The firm requires exclusivity and senior-level involvement from Managing Directors throughout. Standard engagement terms for firms in Paramax's category involve retainers ($10K-$25K/month for $20M+ transactions) and modified Lehman success fees (approximately 2-4% depending on deal size), with retainer credited against success fee at closing. Minimum engagement size is likely $10M-$15M TEV based on transaction history. Typical process duration is 6-9 months from engagement to close.
Buyer Network
Paramax maintains extensive relationships with strategic and financial buyers. From deal history, the firm demonstrates strong relationships with: Private Equity—Shorehill Capital, Blackford Capital, Trinity Hunt Partners, BW Forsyth/Barry-Wehmiller ecosystem, Lightyear Capital; Strategic Acquirers—Motion Industries, Afinitas, Oetiker Group, NexCore, Tribus Aerospace, Therapy Brands, Granite Construction; International Buyers—European and global acquirers through Globalscope Partners Ltd. membership (55 firms in 49 countries).
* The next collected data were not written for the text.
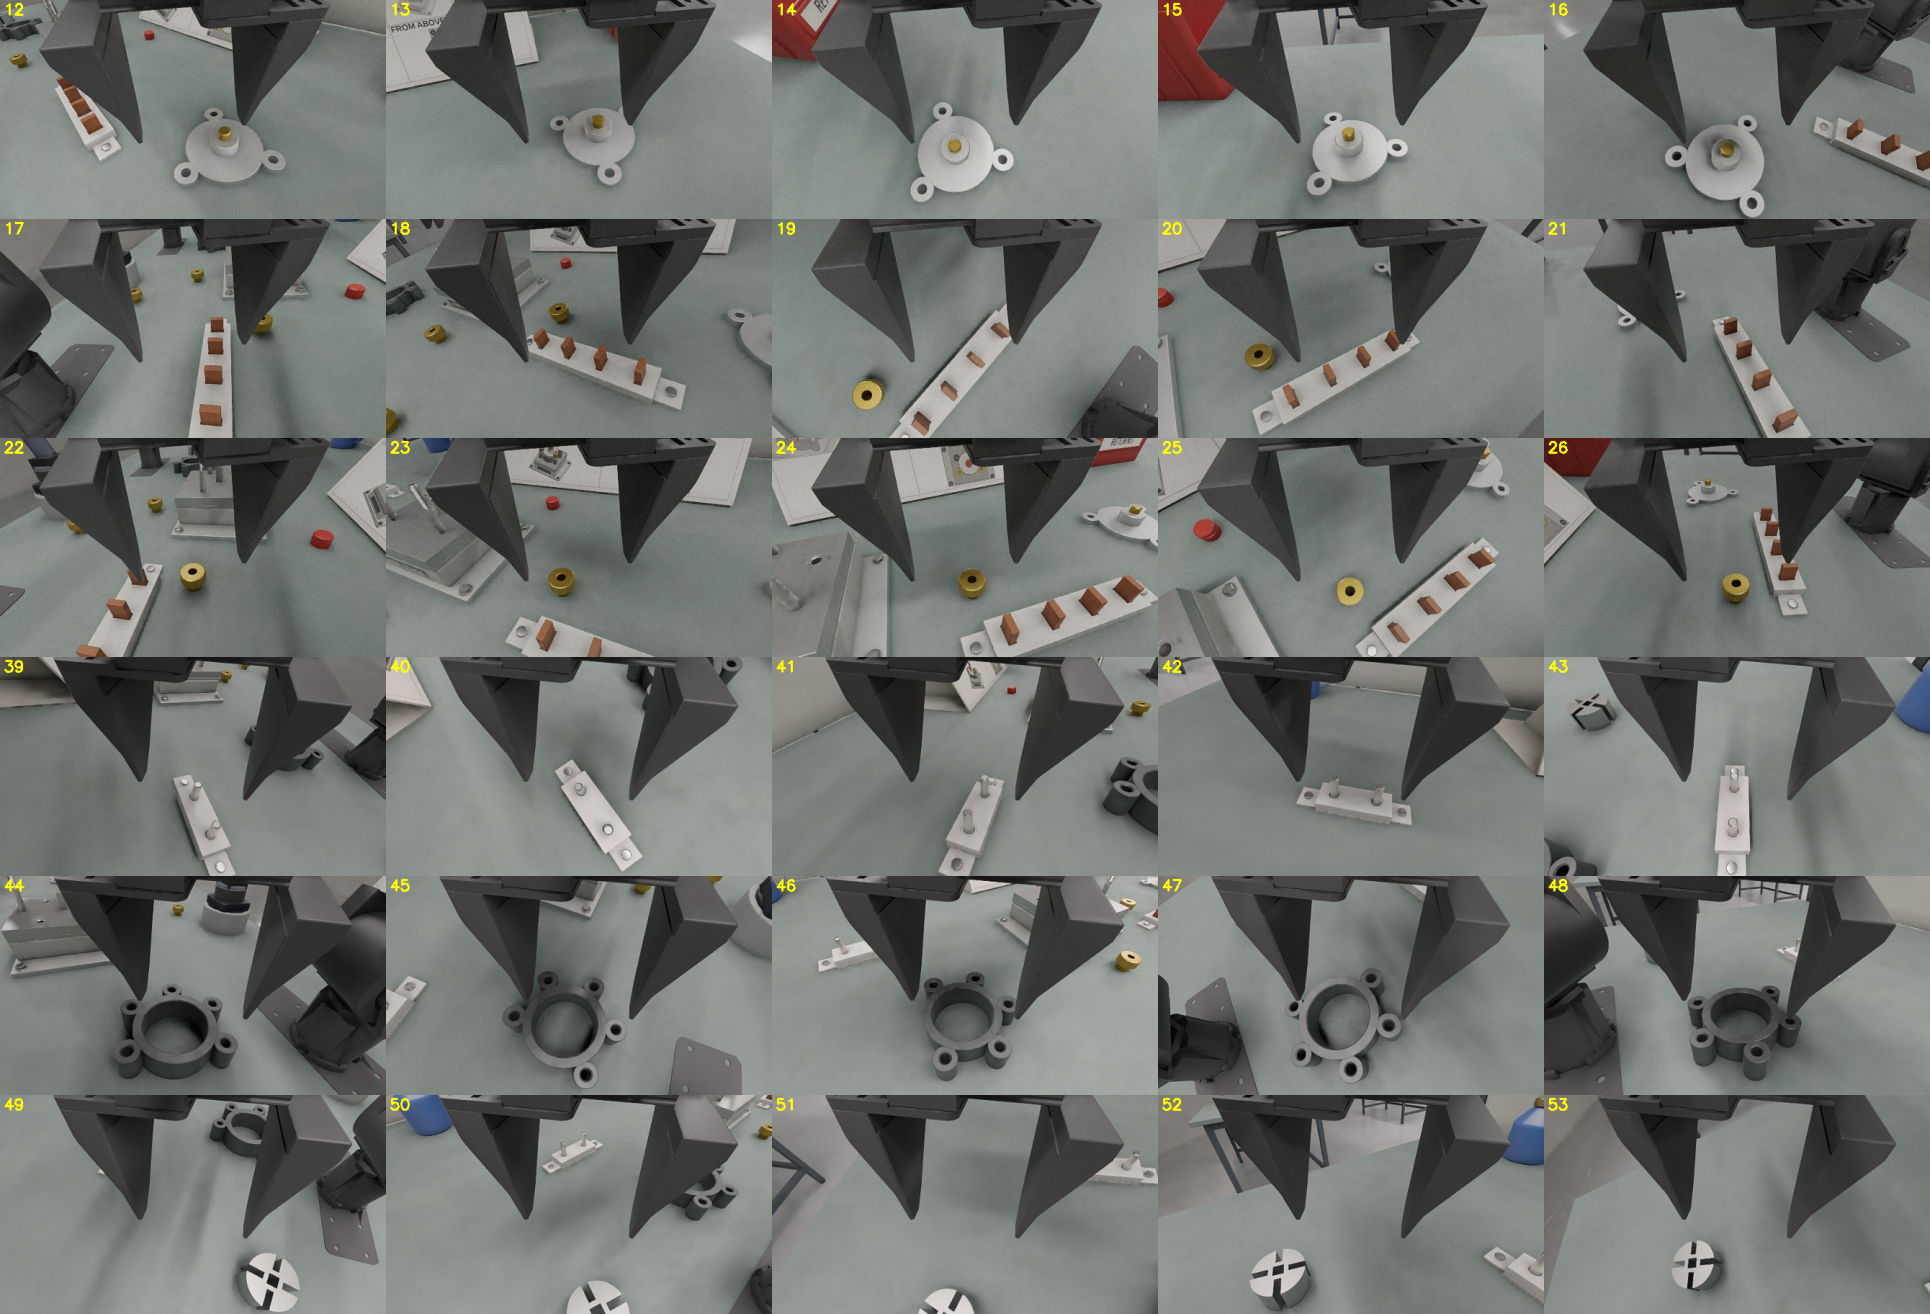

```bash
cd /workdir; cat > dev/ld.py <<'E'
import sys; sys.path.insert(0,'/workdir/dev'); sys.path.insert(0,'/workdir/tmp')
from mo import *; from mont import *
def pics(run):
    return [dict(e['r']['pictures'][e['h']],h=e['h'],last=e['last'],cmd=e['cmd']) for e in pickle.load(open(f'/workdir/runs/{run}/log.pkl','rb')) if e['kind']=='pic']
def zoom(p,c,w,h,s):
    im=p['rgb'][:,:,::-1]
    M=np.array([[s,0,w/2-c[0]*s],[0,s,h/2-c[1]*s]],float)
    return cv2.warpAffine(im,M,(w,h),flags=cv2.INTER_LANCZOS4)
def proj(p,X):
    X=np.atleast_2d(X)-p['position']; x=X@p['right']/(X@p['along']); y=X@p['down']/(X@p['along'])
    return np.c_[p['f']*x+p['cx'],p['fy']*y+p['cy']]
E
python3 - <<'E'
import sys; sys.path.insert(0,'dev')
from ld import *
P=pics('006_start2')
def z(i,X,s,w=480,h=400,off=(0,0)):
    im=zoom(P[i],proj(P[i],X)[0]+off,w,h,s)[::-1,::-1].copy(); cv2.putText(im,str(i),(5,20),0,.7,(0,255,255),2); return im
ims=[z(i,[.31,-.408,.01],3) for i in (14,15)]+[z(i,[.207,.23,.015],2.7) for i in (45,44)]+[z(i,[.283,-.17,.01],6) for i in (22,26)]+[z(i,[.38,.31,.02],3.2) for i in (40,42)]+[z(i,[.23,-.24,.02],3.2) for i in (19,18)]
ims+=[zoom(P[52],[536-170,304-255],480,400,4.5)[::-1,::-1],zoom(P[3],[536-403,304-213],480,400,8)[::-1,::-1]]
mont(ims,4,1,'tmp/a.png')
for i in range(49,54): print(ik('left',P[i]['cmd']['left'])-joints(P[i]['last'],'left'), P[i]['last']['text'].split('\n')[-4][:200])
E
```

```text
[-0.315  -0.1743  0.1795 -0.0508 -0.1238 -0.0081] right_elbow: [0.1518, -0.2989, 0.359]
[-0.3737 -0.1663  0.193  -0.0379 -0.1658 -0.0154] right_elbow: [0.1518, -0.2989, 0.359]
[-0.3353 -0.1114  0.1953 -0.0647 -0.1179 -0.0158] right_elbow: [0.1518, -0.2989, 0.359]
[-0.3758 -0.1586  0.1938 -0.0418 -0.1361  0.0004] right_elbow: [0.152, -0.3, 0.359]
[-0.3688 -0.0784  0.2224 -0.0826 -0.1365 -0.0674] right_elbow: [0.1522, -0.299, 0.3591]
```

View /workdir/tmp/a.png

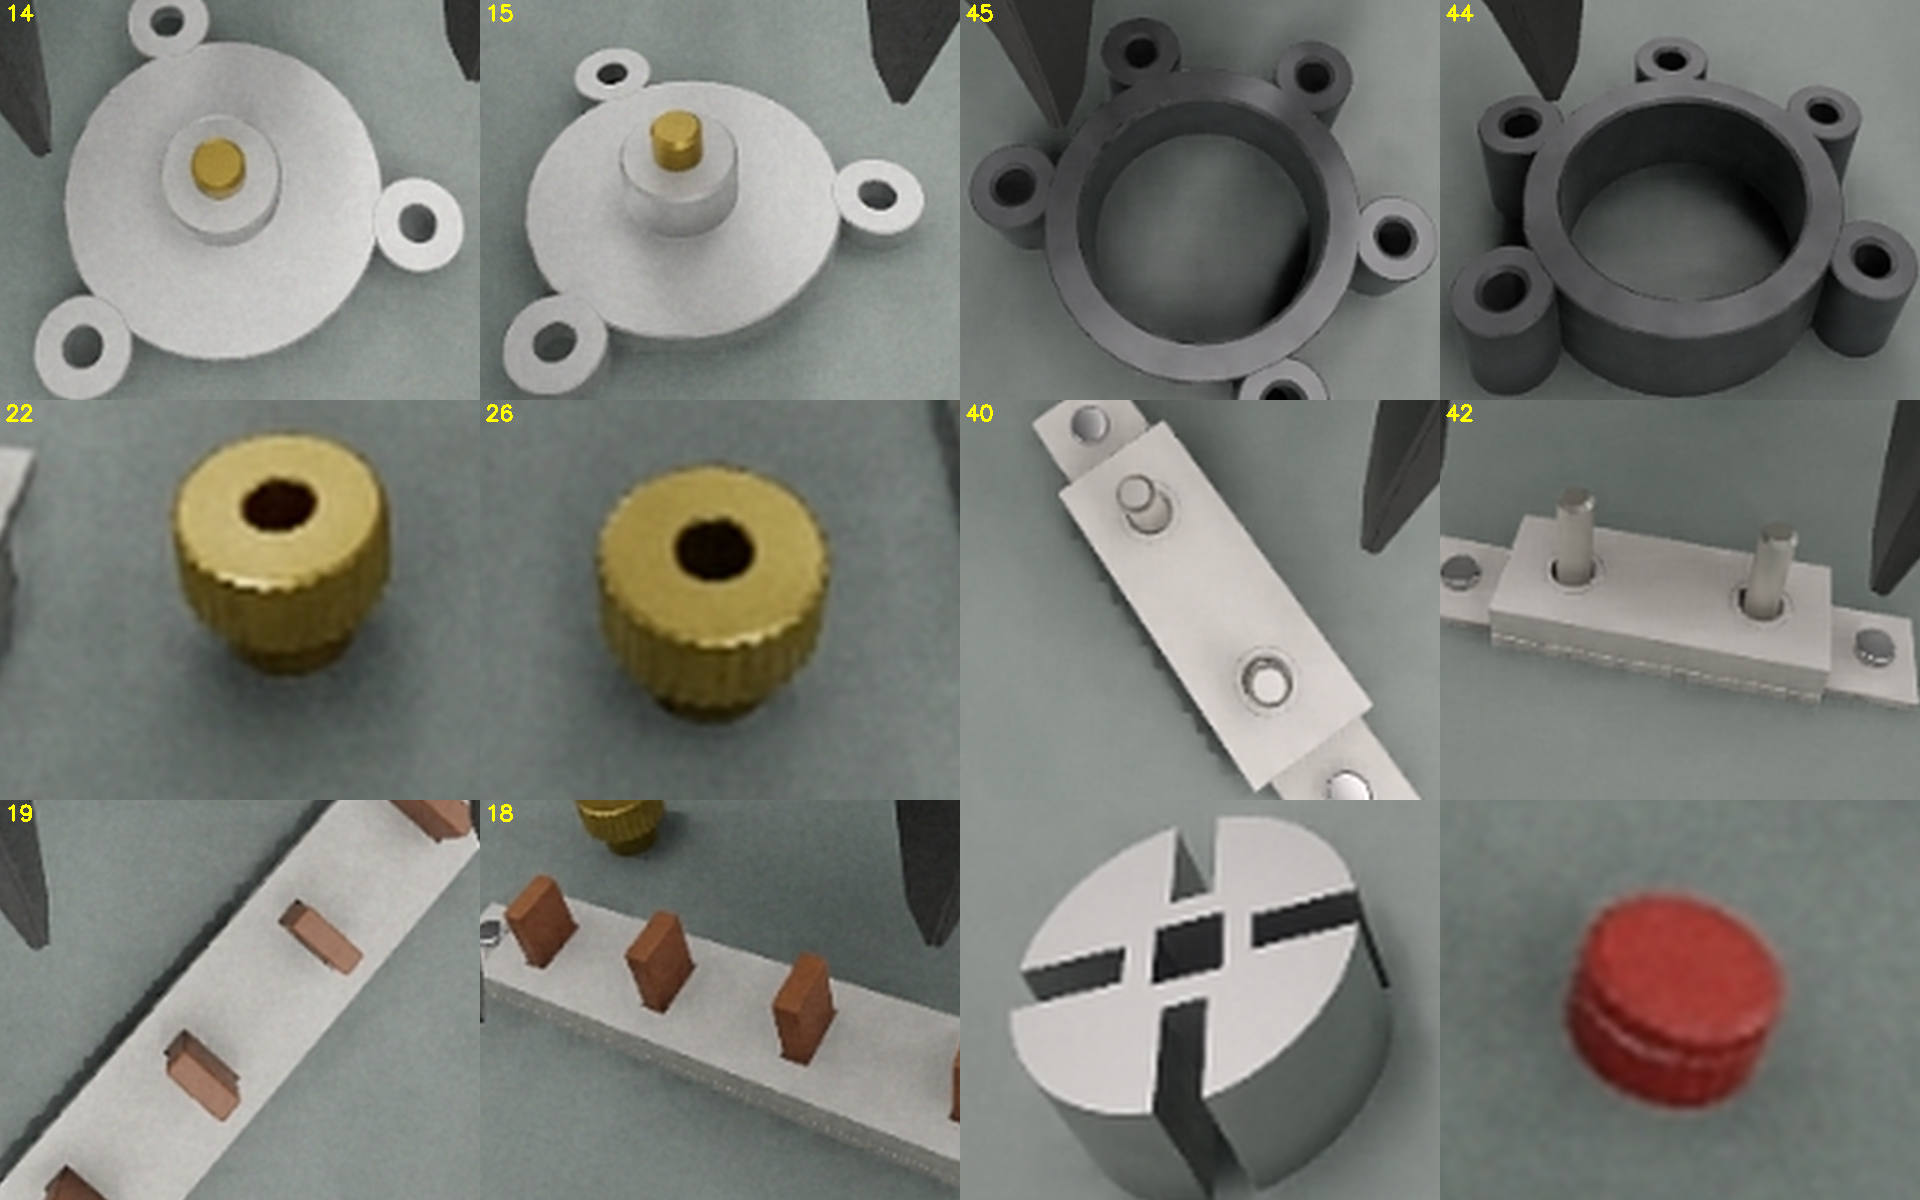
Recent deal analysis shows: Private equity ~60% of transactions, Strategic acquirers ~35%, International ~20%, Family offices/individuals ~5%.
Competitive Positioning
Paramax differentiates through: (1) Operational Expertise—team includes CPAs, former plant managers, CFOs, and ex-owners who understand operational metrics buyers care about; (2) Process Discipline—institutional process discipline that scales across engagements; (3) Regional Expertise—deep relationships in Western NY and Midwest with deal sourcing advantages; (4) Speed & Agility—25-person firm can make decisions faster than large organizations; (5) FINRA Registration—regulatory rigor and professional standing.
Not a Fit If
Paramax typically declines: Transactions below $10M TEV; Pure asset sales; Businesses with significant pending litigation; Founders wanting to remain highly involved; Situations requiring PE/debt structuring; Rapid-fire auctions.
Team
Led by Russell D'Alba (Founder, President, Managing Director) and Timothy C. Minneci (EVP & Managing Director), both with 20+ years of experience. Senior professionals include W. Stephen Hadala III (Director), Sam A. Messina (Director of Business Development), Joseph D. Donovan (SVP), Andrea T. Feine (SVP), Josh A. Feine (SVP), Adam R. Harris (VP), Zachary J. McGee (VP). Senior Advisors include John D. Hawkins, Nicholas T. Morreale, and Joseph E. Waple. The team composition is deliberately tilted toward experienced transaction professionals and operations-focused advisors.
Geographic Coverage
Primary offices in Williamsville, NY (HQ—333 International Drive, Suite A) and Rochester, NY (300 Meridian Centre, Suite 340). Global reach through Globalscope Partners membership enabling international transaction support.
Market Position
Paramax is recognized within regional M&A circles as a high-quality, process-oriented advisor. Recent news coverage positions Paramax alongside top law firms as one of the region's leading M&A advisors. Reputation is built on client testimonials—multiple clients across industries have publicly praised the firm's work, process discipline, and results orientation. Particularly well-regarded in manufacturing and industrial verticals where operational expertise translates into buyer confidence and higher valuations.